A scooter-sharing system or kicksharing system is a shared transport service in which e-scooters are made available to use for short-term rentals. E-scooters are typically "dockless," meaning that they do not have a fixed home location and are dropped off and picked up from certain locations in the service area.

Scooter-sharing systems work towards providing the public with a fast and convenient mode of transport for last-mile mobility in urban areas. Due to the growing popularity of scooter-sharing, municipal governments have enforced regulations on e-scooters to increase rider and pedestrian safety while avoiding the accrual of visual pollution. Scooter-sharing systems are one of the least expensive and most popular micromobility options. A similar concept is an electric bicycle sharing system. Some cities and companies operate both types of systems.

== Scooter-sharing industry ==

=== Rise of e-scooter industry ===
In 2012, Scoot Networks released a moped-style vehicle that provided a short-range rental of scooters. In 2016, Neuron Mobility introduced e-scooter docking stations in Singapore. In 2017, Bird Global and Lime introduced dockless electric kick scooters. Since its launch in Santa Monica, California, United States, Bird expanded its services to over 100 cities and reached a valuation of 2 billion dollars in 2018. In the same year, Lime amassed over 11.5 million rides. Early 2018 also saw India-based Yulu launching its IOT-enabled smart bicycles in Bengaluru, followed in 2019 by the launch of its shared electric vehicles. Lyft and Uber, the largest ride-sharing companies in the U.S., introduced their own electric scooter sharing services in 2018. In 2019, the global scooter market is expected to be valued at 300 billion to 500 billion dollars by 2030.

=== Technology ===

==== Apps ====
To rent a dockless e-scooter, users download a smartphone application.

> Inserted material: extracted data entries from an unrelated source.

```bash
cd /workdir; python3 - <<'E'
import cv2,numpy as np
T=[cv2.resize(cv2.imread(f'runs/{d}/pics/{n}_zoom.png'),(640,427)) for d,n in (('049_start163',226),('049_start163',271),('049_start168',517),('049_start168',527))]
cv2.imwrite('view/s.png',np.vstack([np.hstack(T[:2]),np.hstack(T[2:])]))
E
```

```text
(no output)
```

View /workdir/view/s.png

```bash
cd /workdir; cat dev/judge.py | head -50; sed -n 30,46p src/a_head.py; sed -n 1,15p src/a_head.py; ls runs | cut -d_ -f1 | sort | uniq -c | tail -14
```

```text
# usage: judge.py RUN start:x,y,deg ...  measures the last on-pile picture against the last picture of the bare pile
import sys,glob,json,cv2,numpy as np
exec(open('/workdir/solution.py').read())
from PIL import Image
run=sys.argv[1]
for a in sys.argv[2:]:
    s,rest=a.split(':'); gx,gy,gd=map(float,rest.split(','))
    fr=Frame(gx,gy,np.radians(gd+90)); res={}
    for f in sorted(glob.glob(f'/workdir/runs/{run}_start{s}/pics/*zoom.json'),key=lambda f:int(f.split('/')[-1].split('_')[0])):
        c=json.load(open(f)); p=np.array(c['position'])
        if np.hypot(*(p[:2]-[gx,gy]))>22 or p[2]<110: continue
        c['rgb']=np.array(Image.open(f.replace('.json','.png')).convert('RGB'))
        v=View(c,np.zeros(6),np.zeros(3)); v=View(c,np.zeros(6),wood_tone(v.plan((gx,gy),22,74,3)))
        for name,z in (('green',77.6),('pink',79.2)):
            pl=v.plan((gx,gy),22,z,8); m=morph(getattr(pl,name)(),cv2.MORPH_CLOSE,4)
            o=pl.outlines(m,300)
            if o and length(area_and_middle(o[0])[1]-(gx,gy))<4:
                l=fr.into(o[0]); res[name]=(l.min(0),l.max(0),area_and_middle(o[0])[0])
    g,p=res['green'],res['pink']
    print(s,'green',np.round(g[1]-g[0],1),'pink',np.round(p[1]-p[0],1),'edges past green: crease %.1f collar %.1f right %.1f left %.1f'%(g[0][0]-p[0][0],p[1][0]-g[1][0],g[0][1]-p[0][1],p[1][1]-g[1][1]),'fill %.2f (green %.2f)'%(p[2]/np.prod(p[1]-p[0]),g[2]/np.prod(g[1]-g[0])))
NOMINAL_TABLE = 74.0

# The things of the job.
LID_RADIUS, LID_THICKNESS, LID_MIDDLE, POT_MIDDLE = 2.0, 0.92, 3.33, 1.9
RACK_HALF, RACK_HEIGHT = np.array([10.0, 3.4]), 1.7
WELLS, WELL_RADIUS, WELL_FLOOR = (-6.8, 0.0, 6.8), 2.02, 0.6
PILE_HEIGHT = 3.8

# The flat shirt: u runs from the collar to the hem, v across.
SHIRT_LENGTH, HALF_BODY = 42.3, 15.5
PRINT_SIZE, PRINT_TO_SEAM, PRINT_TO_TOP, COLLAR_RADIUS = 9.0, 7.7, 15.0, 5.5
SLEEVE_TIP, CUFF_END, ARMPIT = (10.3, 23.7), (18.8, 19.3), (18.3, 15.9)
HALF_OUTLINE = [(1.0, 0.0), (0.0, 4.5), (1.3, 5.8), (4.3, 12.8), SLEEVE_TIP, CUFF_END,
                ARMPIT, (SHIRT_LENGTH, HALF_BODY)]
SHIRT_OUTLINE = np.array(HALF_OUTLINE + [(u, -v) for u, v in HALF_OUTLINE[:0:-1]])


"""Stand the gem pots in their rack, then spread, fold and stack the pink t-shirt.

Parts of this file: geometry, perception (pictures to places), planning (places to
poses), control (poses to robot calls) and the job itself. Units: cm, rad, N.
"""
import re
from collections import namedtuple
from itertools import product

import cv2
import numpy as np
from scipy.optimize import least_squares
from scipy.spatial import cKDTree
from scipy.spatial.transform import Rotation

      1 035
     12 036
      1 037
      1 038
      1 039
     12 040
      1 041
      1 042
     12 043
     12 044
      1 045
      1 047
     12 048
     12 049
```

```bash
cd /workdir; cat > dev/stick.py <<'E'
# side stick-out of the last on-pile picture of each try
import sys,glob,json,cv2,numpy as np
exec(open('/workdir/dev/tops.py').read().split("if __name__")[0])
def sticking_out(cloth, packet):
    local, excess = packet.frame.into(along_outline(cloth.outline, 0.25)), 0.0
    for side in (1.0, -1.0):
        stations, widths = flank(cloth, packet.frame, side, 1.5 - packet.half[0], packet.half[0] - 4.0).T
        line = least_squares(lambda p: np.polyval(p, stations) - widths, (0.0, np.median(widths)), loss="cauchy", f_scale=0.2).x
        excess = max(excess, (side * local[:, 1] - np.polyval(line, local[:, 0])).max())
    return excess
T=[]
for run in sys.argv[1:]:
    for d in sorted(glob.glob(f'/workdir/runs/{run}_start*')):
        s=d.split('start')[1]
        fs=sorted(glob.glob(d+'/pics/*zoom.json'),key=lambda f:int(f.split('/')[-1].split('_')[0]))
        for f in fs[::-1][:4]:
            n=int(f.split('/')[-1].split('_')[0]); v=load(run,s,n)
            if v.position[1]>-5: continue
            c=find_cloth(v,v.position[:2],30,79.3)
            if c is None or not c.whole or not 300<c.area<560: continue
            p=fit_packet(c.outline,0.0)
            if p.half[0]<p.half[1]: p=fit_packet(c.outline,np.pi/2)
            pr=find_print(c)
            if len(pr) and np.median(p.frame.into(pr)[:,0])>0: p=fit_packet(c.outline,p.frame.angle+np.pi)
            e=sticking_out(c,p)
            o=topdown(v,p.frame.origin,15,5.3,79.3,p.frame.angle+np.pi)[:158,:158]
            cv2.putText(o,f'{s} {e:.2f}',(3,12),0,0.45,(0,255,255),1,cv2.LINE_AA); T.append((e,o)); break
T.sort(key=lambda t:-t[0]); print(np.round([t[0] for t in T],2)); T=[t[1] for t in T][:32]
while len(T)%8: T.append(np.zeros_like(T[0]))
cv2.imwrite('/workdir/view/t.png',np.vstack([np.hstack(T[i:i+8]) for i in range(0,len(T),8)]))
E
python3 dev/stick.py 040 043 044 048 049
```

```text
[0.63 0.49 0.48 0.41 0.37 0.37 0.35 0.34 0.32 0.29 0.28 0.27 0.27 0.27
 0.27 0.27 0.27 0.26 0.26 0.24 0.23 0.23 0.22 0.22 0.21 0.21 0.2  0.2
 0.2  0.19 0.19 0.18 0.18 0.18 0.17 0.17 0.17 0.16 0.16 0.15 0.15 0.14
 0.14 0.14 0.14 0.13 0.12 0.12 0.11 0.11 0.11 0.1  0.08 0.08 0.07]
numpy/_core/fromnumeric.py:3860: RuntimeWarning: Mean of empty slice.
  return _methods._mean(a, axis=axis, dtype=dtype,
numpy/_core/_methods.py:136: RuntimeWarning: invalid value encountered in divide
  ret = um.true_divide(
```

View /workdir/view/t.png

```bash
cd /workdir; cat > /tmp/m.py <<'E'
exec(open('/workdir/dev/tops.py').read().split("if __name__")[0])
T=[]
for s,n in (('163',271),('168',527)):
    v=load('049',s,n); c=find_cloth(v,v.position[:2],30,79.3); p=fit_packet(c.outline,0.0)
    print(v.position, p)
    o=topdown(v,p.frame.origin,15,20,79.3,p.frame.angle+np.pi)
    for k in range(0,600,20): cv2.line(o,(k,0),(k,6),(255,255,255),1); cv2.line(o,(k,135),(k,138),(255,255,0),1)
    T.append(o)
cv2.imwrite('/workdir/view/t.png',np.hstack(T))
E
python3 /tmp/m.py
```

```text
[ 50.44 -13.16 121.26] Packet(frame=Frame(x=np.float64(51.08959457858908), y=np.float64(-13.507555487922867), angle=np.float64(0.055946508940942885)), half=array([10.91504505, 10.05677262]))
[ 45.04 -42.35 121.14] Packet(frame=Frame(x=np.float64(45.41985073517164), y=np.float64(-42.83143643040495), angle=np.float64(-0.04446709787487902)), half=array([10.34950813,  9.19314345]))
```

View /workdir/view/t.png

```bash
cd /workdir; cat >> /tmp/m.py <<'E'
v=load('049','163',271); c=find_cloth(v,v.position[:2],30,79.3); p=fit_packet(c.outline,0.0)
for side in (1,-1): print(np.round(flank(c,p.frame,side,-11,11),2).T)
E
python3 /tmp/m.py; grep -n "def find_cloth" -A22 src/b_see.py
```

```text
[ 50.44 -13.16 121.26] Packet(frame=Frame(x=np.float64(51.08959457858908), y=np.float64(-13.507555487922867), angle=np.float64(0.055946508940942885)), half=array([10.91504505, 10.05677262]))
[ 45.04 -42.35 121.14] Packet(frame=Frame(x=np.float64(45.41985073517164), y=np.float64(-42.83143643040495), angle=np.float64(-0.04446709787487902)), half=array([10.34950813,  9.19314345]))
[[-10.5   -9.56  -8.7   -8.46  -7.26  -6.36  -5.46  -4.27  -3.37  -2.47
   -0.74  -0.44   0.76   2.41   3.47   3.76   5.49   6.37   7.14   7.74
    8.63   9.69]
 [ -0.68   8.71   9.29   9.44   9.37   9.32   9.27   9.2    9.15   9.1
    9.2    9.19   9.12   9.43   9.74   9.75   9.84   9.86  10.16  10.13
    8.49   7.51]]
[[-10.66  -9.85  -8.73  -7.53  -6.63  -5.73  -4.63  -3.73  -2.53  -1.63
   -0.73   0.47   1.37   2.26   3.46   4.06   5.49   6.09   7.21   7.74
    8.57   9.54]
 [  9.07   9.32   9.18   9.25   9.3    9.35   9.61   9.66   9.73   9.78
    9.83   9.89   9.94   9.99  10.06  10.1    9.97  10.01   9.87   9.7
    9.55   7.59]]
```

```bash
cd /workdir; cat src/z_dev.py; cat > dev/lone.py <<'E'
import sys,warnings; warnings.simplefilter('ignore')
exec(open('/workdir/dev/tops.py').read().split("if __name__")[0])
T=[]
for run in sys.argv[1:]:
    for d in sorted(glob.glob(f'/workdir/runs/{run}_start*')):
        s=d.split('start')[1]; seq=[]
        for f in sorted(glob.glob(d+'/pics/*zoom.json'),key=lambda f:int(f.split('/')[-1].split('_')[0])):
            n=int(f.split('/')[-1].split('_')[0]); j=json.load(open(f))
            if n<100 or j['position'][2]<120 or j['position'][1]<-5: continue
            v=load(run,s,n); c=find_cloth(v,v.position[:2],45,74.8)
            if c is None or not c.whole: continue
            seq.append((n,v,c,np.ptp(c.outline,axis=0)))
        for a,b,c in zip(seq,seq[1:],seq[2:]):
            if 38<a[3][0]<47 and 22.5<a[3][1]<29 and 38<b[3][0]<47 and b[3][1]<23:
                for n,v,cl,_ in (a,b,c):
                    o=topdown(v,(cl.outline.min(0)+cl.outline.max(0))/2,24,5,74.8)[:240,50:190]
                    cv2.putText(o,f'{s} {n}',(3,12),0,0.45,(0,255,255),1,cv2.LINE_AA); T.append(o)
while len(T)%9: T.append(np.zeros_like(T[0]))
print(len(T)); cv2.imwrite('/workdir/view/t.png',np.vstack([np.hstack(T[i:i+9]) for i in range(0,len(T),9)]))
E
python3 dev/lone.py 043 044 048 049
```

The application shows users a map of nearby e-scooters and enables them to unlock them. The application also includes a secure payment gateway such as PayPal. Scooters are equipped with built-in GPS chips and cellular connectivity which allows them to report their location in real time during a trip. Through GPS and cellular tracking, companies can gather usage statistics, track which scooters are being used, and charge customers accordingly for the time spent per trip.

==== Anti-theft ====
E-scooters have built-in features to prevent theft and hacking. Hackers are capable of replacing the existing hardware to convert the scooter for personal use, sometimes illegally. Users are only able to unlock and ride e-scooters by using a smartphone application; when a user has completed a trip, they use the app to lock the e-scooter and immobilize the wheels. Bird and Lime e-scooters have built-in alarms that will trigger if someone attempts to move or tamper with an e-scooter without using the app to unlock it. In response to the growing problem of scooter hacking, Lime claims it has developed custom scooter hardware that cannot be easily replaced with third-party parts.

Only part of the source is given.